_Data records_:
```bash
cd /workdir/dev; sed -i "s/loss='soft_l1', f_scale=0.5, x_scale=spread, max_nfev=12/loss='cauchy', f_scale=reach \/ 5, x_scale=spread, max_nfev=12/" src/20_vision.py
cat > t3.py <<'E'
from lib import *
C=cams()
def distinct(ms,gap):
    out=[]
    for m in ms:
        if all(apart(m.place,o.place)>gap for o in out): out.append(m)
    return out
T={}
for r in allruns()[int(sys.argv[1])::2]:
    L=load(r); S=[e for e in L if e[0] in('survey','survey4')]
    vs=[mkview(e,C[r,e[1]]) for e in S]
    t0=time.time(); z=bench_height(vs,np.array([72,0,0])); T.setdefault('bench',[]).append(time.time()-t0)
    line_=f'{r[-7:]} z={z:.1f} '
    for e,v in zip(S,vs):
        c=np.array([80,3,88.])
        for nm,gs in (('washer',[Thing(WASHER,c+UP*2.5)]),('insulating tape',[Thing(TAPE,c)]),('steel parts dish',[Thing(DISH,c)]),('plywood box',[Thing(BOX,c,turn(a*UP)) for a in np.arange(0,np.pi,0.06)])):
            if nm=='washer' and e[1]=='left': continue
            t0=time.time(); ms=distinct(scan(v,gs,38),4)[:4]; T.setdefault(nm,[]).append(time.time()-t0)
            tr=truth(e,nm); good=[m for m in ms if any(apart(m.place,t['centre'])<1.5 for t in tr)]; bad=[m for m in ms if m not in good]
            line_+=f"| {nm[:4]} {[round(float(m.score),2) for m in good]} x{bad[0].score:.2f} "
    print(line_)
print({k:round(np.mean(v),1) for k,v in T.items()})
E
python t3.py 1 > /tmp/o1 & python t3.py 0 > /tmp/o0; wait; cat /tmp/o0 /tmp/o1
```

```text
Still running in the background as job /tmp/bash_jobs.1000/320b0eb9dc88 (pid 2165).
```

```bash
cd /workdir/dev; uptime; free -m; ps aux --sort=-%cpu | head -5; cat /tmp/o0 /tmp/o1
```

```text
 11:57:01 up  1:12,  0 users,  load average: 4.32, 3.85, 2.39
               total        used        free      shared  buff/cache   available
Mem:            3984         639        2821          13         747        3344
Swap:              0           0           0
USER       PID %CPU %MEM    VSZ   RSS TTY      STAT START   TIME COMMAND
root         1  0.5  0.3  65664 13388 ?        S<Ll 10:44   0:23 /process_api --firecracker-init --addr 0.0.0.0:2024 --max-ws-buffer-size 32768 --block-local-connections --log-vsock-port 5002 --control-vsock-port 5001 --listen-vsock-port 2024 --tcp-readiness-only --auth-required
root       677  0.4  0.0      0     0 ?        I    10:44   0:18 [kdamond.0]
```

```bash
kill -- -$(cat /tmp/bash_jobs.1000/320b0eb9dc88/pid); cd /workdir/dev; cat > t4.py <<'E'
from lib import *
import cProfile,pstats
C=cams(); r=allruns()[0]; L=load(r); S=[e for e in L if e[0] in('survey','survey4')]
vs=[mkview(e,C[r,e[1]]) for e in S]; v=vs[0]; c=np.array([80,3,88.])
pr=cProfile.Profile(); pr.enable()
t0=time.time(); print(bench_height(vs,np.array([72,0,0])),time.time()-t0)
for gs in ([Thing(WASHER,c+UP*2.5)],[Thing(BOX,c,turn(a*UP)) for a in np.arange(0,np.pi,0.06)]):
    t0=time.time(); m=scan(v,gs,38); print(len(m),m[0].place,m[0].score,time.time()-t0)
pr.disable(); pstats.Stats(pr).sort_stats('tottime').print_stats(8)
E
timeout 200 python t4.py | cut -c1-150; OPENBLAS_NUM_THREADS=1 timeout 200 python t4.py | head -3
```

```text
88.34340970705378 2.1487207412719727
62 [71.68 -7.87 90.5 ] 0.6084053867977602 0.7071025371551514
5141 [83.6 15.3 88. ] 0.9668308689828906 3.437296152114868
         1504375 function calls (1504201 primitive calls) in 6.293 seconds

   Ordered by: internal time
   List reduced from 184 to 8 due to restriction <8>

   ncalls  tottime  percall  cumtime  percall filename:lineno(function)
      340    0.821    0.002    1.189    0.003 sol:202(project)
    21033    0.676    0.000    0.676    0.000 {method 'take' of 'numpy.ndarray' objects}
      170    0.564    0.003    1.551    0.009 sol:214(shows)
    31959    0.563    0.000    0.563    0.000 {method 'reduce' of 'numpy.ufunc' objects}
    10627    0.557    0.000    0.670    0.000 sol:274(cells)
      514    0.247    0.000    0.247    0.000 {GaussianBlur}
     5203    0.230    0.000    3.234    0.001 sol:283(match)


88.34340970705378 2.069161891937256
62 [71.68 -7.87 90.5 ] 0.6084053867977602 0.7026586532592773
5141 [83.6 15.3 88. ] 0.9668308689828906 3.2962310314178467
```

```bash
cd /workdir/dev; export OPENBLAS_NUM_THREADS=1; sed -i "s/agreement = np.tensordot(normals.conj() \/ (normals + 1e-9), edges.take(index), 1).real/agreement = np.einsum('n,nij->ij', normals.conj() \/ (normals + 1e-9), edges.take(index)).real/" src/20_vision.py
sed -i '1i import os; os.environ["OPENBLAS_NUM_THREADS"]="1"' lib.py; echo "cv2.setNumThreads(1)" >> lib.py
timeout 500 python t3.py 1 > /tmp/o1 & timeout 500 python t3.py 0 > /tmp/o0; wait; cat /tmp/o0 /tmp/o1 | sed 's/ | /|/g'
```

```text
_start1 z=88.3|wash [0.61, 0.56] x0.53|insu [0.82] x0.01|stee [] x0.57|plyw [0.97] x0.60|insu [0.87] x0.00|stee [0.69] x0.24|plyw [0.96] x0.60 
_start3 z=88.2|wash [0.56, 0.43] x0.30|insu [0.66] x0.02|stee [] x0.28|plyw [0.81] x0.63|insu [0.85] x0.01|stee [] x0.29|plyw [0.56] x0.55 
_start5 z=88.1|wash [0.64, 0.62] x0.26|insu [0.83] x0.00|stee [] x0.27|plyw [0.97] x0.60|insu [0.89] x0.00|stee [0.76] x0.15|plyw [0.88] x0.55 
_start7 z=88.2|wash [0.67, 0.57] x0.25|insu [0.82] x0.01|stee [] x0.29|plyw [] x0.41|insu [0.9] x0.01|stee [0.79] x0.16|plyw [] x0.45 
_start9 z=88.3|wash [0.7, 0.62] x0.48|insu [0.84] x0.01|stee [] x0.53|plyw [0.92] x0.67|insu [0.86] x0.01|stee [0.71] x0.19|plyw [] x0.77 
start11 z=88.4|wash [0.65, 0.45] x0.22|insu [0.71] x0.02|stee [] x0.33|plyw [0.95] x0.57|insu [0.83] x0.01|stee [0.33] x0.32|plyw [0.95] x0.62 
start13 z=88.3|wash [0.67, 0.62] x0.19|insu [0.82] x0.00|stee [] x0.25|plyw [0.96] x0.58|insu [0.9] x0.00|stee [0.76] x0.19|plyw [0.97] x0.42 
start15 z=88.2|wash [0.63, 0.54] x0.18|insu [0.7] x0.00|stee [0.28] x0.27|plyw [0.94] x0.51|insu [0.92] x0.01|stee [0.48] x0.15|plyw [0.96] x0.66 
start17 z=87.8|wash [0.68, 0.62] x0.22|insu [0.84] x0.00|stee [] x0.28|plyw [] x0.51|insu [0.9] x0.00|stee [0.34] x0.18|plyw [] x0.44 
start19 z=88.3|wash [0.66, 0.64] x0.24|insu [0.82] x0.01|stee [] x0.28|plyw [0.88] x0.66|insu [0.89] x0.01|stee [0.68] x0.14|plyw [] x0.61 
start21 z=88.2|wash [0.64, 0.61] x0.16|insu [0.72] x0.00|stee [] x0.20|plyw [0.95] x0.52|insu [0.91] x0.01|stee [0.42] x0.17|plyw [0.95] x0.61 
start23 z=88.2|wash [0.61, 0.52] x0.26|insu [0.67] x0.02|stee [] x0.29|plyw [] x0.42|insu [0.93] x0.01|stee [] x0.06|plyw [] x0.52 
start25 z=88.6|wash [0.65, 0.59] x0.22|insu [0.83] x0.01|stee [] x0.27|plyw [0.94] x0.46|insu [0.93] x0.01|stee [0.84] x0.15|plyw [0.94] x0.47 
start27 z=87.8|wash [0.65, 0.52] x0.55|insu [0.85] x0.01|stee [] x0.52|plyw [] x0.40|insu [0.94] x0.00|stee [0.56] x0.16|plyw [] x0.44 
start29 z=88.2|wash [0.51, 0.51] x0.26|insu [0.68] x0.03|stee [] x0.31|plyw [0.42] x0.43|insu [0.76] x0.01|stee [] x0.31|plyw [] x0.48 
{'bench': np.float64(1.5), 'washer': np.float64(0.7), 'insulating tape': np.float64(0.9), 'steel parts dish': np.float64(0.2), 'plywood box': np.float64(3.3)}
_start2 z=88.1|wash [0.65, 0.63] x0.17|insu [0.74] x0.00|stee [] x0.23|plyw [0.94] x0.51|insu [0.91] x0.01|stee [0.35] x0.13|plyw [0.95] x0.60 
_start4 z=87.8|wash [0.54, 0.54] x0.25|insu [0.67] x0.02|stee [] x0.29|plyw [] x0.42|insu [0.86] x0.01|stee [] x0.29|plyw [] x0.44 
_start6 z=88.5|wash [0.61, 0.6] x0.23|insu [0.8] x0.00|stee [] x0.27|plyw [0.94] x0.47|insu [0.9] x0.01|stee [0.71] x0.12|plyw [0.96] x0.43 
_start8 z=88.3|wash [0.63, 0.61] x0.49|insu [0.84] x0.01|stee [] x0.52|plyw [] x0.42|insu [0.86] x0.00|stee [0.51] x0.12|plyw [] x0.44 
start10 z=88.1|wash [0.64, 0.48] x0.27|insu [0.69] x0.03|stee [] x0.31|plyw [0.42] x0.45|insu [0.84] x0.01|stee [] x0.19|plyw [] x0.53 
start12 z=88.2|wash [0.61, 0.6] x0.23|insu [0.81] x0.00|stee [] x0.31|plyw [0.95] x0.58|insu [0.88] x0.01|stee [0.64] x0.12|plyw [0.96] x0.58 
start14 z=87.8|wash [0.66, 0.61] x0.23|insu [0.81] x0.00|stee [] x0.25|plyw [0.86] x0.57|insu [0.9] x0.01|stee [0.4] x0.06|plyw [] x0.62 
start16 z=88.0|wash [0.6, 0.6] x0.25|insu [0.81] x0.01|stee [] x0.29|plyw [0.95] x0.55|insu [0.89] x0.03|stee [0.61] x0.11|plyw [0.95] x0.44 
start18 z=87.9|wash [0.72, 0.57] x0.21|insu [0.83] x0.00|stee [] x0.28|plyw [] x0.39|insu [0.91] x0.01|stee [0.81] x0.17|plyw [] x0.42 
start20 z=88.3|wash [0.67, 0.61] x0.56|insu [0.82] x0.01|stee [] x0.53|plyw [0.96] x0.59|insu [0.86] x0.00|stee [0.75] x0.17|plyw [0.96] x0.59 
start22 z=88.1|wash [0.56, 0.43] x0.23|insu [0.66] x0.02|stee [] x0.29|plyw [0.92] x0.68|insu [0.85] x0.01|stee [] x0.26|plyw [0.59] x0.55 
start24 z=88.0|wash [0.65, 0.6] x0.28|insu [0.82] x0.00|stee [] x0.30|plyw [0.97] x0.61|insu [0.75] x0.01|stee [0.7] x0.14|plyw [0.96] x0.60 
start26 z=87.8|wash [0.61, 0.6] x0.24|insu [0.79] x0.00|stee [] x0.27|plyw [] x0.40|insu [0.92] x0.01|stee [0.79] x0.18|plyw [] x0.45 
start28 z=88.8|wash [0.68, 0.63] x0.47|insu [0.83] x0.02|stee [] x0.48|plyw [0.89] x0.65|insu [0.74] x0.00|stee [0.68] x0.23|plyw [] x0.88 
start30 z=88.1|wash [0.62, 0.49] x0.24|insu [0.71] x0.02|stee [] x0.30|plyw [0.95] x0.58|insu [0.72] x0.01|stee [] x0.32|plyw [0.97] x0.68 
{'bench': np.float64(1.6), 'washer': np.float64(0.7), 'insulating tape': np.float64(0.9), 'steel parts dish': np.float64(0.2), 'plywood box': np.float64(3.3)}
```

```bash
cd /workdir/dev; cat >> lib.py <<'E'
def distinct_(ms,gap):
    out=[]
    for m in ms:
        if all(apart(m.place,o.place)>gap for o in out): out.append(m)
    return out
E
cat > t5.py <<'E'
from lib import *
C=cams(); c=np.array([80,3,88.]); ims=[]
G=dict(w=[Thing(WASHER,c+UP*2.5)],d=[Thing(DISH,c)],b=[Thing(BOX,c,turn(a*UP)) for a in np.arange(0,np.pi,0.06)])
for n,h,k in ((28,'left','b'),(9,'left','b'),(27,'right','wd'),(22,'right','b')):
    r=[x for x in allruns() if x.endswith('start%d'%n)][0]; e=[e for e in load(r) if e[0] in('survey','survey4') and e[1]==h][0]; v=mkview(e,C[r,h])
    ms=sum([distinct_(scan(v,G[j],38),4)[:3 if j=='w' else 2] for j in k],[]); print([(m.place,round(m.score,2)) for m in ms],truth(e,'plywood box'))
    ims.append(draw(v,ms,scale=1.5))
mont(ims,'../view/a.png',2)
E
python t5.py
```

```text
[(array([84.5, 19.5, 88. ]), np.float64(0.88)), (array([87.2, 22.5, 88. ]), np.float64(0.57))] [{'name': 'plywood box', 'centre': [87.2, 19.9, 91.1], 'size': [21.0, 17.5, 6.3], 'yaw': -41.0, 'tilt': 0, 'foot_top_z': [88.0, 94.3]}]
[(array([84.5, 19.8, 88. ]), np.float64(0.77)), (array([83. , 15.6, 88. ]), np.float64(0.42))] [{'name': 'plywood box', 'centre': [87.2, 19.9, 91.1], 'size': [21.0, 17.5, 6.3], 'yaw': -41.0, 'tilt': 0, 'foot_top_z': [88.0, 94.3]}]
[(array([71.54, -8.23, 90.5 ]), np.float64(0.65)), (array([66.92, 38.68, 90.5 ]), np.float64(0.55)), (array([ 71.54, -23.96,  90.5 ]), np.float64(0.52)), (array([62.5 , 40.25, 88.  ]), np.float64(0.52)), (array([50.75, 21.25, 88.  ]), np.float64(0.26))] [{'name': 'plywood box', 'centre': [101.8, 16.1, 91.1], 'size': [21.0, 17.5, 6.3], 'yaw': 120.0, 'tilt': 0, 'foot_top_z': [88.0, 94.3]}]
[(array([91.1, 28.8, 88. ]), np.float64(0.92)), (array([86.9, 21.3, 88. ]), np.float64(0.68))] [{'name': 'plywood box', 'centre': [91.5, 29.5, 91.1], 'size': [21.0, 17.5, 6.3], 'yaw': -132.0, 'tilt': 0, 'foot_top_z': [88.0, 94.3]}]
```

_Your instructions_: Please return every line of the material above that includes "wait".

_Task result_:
python t3.py 1 > /tmp/o1 & python t3.py 0 > /tmp/o0; wait; cat /tmp/o0 /tmp/o1
timeout 500 python t3.py 1 > /tmp/o1 & timeout 500 python t3.py 0 > /tmp/o0; wait; cat /tmp/o0 /tmp/o1 | sed 's/ | /|/g'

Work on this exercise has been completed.